Robert Freedland has over 40 years of investment experience and is a full-time optical surgeon. He uses his expertise in the medical field to help select healthcare stocks. In investing, Robert utilizes two divergent strategies for identifying new names for inclusion.
In strong market environments, he searches for companies with both price and earnings momentum making strong moves higher. During more difficult times, he concentrates on larger companies with proven strategies of dominating their industry that he believes can continue to succeed in future financial environments.
When examining companies, Robert says he:
looks for persistence of revenue growth, earnings growth, dividend growth if possible, stable outstanding shares, positive and possibly growing free cash flow, and balance sheets with greater current assets than current liabilities. Technically, any company included should be reasonably expected to continue or move higher. All investments will continue to be managed with limiting losses after initial purchases to predetermined levels by selling complete positions should those holdings decline to 8% or similar loss level, and selling portions of holdings as they appreciate to realize gains to offset possible realized losses. These sales on the downside or upside will also be the source of market signals that will determine whether the portfolio will be moving into more cash or adding new positions except at the extremes of the portfolio which will be at 5 holdings minimum and 20 holdings maximum.

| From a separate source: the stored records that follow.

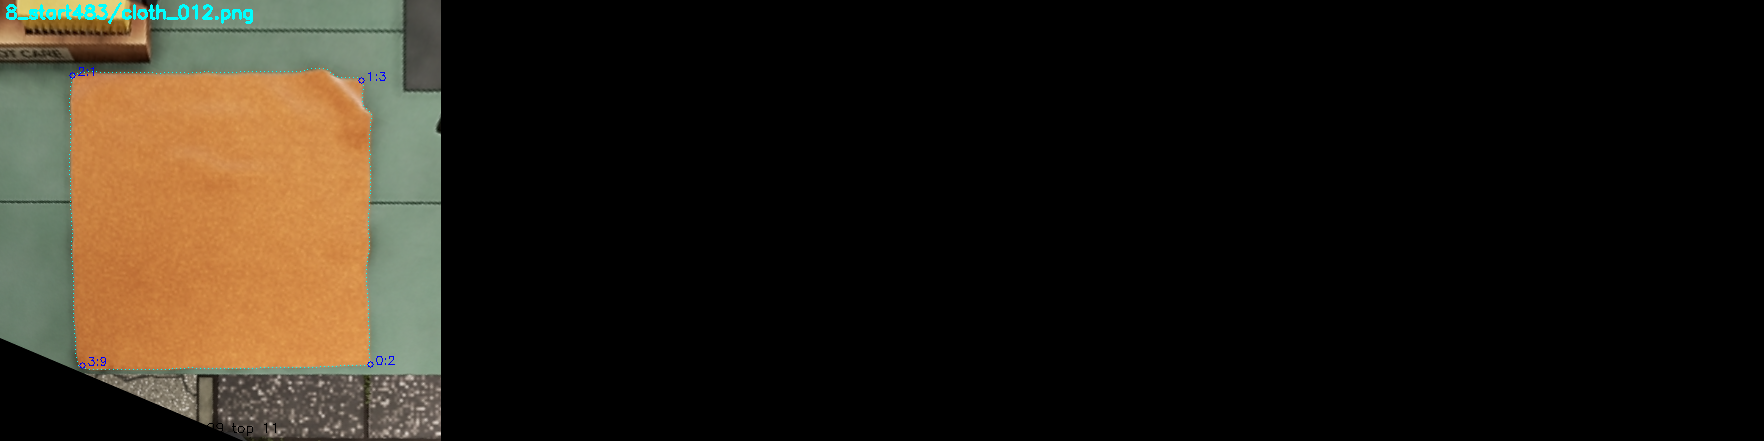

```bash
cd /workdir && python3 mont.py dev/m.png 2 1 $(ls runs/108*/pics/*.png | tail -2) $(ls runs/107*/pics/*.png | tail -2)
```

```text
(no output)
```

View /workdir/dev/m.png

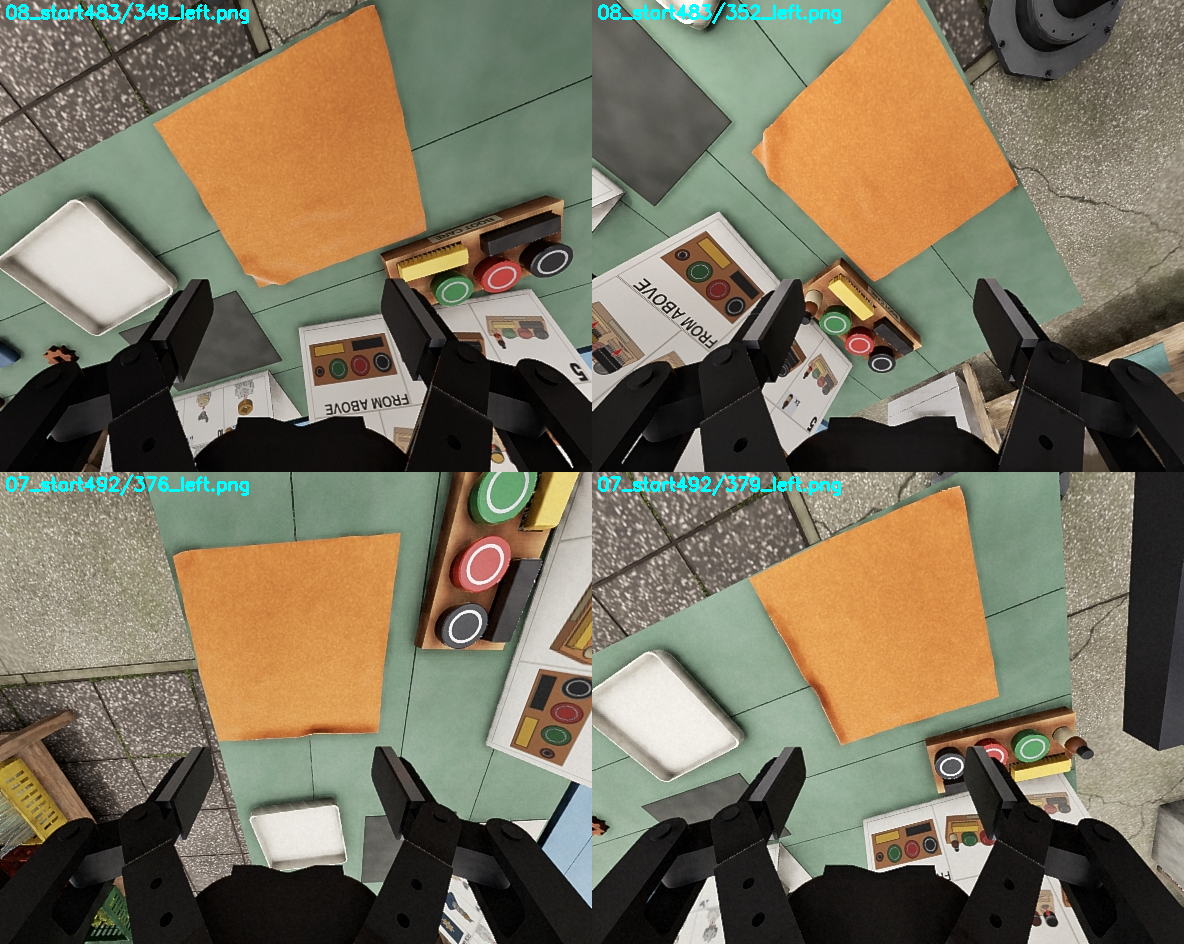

Robert got started investing at the age of 13 when he took $300 of savings and purchased five shares of Global Marine upon the advice of his soon-to-be brother-in-law. Previously, Robert had been inspired by his father who often asked Robert to read the stock prices to him as he had a hard time reading them.
Robert was soon captivated by the investment world and bought small holdings of diverse stock of companies like Jones & Laughlin Steel, I.C. Industries, and many other names no longer still trading as free-standing companies. Robert continued to invest small amounts through high school, college, medical school and read as many financial investment magazines and books as he could find.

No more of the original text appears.